Greencore, the convenience food manufacturer with facilities in the UK and US, reported revenue of £639.6m in its third quarter to the end of June, an increase of 0.5% on the same three months last year.

On a like-for-like basis, revenue increased by 8.1% in the quarter. This sees year-to-date revenue at the sandwich maker at £1.9bn, up 14% on the same nine months last year.

The growth in the quarter was driven by Greencore's convenience foods business in the UK and Ireland, where revenue increased 1.4% to £376m in the quarter and is up 5.2% for the year to date.

The main growth was primarily driven by an increased revenue contribution from the distribution of third-party products through its direct-to-store network.

Reported revenue in other parts of this division decreased by 12.8% in the third quarter, reflecting the elimination of cake and dessert revenue. Once these are stripped out, revenue increased 2.5%.

The phased closure of Greencore's English dessert manufacturing facility in Evercreech was completed in June and the site was subsequently divested.
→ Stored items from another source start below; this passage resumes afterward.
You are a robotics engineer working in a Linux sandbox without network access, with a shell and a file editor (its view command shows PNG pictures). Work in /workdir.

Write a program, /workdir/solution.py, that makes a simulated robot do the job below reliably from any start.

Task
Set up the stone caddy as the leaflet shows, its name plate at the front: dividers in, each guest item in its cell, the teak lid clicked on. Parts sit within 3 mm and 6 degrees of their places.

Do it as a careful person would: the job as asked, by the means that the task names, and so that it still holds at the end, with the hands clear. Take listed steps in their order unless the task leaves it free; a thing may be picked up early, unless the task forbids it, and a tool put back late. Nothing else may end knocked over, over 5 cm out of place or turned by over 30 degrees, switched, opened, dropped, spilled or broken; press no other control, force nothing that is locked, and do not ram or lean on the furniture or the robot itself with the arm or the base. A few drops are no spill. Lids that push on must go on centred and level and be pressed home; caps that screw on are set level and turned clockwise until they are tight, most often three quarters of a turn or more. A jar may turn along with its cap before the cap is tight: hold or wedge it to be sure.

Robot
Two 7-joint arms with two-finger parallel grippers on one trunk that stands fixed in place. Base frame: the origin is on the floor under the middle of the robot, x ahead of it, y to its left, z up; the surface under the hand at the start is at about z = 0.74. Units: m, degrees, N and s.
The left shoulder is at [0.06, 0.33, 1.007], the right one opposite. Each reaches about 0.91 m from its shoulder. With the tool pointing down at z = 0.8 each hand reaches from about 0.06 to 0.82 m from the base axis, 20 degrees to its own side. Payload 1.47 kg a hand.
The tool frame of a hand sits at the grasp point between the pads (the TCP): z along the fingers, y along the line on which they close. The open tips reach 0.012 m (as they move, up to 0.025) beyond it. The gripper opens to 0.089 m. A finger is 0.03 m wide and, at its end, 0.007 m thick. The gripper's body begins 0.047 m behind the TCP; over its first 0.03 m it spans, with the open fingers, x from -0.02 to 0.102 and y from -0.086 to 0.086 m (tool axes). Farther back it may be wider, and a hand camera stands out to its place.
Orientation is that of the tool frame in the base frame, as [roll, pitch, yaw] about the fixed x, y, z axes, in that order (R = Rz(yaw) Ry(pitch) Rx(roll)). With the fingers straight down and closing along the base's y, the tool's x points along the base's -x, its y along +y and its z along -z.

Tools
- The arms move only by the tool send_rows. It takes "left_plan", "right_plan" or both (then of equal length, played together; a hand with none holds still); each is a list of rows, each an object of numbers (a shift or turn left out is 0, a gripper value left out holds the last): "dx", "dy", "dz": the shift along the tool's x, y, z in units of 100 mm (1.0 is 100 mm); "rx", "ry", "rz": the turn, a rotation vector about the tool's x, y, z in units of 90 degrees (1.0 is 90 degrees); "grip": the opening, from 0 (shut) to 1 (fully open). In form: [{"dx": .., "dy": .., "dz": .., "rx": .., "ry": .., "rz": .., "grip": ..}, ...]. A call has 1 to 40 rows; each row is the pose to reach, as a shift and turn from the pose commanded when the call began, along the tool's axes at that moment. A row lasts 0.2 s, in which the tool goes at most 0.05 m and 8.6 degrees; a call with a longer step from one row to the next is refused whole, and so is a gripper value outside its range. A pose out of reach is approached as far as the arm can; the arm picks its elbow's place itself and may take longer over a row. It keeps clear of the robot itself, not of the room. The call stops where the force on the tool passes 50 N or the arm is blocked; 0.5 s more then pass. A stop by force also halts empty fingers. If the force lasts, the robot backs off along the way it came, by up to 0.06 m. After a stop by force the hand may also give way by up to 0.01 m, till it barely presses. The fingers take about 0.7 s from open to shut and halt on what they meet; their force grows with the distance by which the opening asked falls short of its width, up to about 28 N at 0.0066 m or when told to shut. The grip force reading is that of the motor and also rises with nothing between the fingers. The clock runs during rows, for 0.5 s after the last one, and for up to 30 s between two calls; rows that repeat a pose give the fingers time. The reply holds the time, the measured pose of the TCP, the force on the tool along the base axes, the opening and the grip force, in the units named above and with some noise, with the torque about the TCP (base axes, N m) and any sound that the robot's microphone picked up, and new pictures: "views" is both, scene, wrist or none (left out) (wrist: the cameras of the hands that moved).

Greencore is also now proposing to phase out some of its ready meal manufacturing at Kiveton.

Its US division reported a 0.8% decline in third-quarter revenues to £264m, though on a like-for-like basis revenues were up 8.6%. This was driven by its 2016 acquisition of Peacock Foods, where growth accelerated to 19.4%. The company says there was good volume growth.

Senior appointments

Greencore also announced this morning that it has appointed ex-General Mills senior executive Anton Vincent as the CEO of Greencore USA. In the UK, it appointed Peter Haden, currently group COO, to a newly created role of CEO of Greencore UK.

Greencore reiterated its FY18 guidance of adjusted EPS in the range of 14.7p to 15.7p.